Avverso la predetta sentenza ha proposto ricorso per cassazione il Procuratore della Repubblica presso il Tribunale di Vasto, deducendo un unico, articolato, motivo, di seguito enunciato nei limiti strettamente necessari per la motivazione ex art. 173, disp. Att., cod. proc. pen.
2.1. Deduce, con tale unico motivo, il vizio di violazione di legge in relazione agli artt. 54 e 1161 cod. nav.

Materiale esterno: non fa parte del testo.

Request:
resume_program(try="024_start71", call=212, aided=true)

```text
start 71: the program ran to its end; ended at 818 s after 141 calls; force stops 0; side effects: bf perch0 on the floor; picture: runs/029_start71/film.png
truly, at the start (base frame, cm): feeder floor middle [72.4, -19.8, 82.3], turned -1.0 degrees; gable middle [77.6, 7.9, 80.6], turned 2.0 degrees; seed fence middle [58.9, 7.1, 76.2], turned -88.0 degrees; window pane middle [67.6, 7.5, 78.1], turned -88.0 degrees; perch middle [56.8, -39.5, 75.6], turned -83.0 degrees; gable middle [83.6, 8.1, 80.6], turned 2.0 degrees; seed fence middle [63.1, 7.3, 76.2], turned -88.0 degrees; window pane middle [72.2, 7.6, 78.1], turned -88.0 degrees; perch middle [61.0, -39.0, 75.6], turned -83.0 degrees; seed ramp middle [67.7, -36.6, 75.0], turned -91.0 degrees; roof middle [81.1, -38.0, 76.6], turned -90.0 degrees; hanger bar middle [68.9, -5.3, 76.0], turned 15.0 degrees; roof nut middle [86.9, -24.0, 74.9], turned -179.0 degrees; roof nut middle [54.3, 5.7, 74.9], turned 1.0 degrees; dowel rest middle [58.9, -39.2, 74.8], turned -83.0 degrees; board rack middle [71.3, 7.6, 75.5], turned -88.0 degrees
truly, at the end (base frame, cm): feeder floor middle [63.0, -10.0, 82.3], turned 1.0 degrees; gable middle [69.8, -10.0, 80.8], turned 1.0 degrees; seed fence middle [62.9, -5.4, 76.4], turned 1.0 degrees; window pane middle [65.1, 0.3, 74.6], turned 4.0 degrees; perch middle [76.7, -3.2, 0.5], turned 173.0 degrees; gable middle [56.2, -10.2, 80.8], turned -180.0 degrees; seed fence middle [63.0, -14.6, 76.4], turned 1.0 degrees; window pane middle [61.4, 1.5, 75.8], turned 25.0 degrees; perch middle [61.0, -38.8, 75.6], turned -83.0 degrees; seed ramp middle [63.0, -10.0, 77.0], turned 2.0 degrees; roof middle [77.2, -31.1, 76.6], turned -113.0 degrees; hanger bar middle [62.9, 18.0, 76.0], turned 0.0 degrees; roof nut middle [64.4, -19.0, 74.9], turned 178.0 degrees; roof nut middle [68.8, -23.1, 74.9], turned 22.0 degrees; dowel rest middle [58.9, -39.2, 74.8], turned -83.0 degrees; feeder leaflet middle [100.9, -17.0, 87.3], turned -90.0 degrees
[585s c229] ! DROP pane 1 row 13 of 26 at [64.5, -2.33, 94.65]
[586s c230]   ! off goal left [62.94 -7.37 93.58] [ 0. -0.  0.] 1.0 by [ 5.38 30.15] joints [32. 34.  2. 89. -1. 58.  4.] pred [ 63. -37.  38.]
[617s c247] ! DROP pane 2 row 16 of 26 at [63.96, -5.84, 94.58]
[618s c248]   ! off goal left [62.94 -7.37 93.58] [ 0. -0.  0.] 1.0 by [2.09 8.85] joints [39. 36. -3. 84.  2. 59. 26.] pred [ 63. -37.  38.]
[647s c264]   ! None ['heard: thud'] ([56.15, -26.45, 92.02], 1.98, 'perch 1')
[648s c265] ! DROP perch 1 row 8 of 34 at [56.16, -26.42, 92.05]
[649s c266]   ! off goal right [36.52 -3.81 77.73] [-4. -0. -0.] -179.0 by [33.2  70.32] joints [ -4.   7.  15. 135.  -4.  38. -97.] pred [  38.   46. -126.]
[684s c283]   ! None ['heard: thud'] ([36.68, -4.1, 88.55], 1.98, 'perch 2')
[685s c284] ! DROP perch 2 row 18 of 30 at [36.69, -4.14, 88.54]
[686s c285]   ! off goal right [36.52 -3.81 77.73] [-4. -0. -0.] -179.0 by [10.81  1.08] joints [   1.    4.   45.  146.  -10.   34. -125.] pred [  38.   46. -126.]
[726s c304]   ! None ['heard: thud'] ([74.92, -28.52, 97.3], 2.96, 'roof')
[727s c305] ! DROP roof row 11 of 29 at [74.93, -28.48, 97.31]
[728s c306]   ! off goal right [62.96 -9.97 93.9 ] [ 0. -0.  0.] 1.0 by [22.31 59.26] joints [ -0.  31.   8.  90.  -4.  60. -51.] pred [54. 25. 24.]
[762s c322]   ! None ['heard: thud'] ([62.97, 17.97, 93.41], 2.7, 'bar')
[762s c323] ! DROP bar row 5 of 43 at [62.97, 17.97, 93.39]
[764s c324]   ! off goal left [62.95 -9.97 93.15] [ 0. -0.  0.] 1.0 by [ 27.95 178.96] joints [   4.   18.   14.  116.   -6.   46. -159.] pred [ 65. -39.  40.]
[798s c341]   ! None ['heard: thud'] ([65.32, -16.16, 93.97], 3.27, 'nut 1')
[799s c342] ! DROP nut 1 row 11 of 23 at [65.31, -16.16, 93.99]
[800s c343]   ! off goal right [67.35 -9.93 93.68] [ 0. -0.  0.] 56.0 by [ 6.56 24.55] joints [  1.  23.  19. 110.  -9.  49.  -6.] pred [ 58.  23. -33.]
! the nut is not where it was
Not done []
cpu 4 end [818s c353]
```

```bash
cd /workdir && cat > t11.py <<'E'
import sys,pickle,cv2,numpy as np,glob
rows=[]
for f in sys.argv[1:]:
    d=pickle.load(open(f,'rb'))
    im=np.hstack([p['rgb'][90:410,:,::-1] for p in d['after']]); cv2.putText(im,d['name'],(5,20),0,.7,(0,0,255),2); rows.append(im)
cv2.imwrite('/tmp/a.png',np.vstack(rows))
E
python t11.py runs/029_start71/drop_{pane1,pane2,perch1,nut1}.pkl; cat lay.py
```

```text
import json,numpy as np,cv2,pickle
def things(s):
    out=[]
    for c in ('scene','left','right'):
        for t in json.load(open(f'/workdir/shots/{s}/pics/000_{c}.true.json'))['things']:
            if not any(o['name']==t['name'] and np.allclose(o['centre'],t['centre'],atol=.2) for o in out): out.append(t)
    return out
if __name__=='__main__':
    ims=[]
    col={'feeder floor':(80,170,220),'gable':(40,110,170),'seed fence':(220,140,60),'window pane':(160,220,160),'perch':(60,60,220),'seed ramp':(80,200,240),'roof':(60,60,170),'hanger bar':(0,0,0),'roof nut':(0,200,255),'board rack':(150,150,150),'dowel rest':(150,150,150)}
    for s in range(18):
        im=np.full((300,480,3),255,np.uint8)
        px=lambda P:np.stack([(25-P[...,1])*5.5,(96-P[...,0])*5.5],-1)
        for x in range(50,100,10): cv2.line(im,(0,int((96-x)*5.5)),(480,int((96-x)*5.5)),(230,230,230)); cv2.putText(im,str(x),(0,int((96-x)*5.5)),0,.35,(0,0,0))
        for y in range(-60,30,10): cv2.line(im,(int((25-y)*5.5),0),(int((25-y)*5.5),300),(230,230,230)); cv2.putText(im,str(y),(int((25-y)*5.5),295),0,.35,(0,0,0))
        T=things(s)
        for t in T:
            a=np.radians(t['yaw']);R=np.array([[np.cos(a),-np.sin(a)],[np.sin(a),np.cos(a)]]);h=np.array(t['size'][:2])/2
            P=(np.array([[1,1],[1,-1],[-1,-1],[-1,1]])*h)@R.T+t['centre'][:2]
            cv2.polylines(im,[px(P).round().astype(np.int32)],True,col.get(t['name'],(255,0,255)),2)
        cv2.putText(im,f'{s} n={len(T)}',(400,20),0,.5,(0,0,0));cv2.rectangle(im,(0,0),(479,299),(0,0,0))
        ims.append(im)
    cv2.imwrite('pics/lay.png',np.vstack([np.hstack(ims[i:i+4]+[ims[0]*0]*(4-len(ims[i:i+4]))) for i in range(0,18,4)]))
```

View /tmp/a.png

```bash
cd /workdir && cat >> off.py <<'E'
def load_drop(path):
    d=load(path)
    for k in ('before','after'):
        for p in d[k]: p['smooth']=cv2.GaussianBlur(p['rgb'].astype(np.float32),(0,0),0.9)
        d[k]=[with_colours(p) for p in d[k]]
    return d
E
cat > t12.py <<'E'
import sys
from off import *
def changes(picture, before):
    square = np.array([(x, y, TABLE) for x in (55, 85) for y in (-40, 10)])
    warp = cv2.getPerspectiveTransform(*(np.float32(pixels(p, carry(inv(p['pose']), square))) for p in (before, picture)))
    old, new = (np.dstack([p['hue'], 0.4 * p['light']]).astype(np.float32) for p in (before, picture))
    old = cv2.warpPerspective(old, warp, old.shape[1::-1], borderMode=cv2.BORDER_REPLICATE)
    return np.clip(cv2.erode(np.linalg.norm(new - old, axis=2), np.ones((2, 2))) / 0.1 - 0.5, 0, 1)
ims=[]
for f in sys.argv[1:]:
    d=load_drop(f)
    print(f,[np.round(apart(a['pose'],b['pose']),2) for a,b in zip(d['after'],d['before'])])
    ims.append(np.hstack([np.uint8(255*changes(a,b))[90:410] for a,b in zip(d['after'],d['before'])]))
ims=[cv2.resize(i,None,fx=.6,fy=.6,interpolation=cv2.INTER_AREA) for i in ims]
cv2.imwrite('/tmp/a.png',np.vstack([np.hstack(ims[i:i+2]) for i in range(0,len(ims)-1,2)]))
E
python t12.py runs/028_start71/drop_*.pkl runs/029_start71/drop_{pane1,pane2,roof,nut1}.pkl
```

In sintesi, richiamato il passaggio della motivazione contenuto a pagina 4 della sentenza, si osserva come il giudice si sarebbe manifestamente contraddetto riconoscendo quelle che, con locuzione impropria, cita quali innovazioni, ammettendone l’esistenza, per ritenerne un’indebita e illegittima istantaneità del reato, nonostante l’evidenza di manufatti abusivi che renderebbero invece, con le dovute conseguenze, il reato di natura permanente. Dagli atti acquisiti era emerso che l’ufficio circondariale marittimo di Vasto il 19 gennaio 2023 aveva stabilito che vi erano opere difformi e costruite in eccesso rispetto al permesso di costruire 4175/2020, con inizio lavori il 14 ottobre 2021. Si era constatato che il 23 dicembre 2022 l’eccesso volumetrico realizzato per il piano seminterrato era pari a 138 mq., per il piano rialzato pari a 88,30 mq. e per il piano terra del manufatto insistente pari a 132,40 mq. Da qui, secondo il pubblico ministero, la necessaria natura permanente del reato contestato con ogni conseguenza per le opere abusive realizzate e per i tempi decorsi dal permesso ai lavori e per l’inizio accertato di esse. Ricorda il pubblico ministero che, in tema di demanio marittimo, il reato di abusiva occupazione di spazio demaniale è configurabile anche nel caso di ristrutturazione in assenza di autorizzazione della competente autorità marittima di un manufatto preesistente, autorizzato all’epoca della sua realizzazione in quanto tale autorizzazione legittima il mantenimento ex post del manufatto preesistente ma non la nuova opera realizzata. Si premette ancora come, secondo consolidata giurisprudenza di legittimità, il reato di abusiva occupazione di spazio demaniale marittimo ha natura permanente e cessa solo quando vengono meno l’uso o il godimento illegittimi. In sostanza, il reato contestato all’imputato cessa in altri termini solo quando venga meno l’esercizio del potere di fatto sul bene, ovvero si protrae fino a quando persistano con la conservazione del possesso dell’immobile l’uso ed il godimento illegittimi. Sono invece irrilevanti le vicende esterne di natura amministrativa o giurisdizionale sicché, continuando l’occupazione senza titolo, il titolo illegittimo dell’area demaniale, persiste il reato in quanto il bene viene mantenuto nell’esclusiva disponibilità di chi lo utilizza e questo perché l’offesa al patrimonio demaniale perdura sino a che continua l’invasione arbitraria del terreno al fine di occuparlo o di trarne profitto.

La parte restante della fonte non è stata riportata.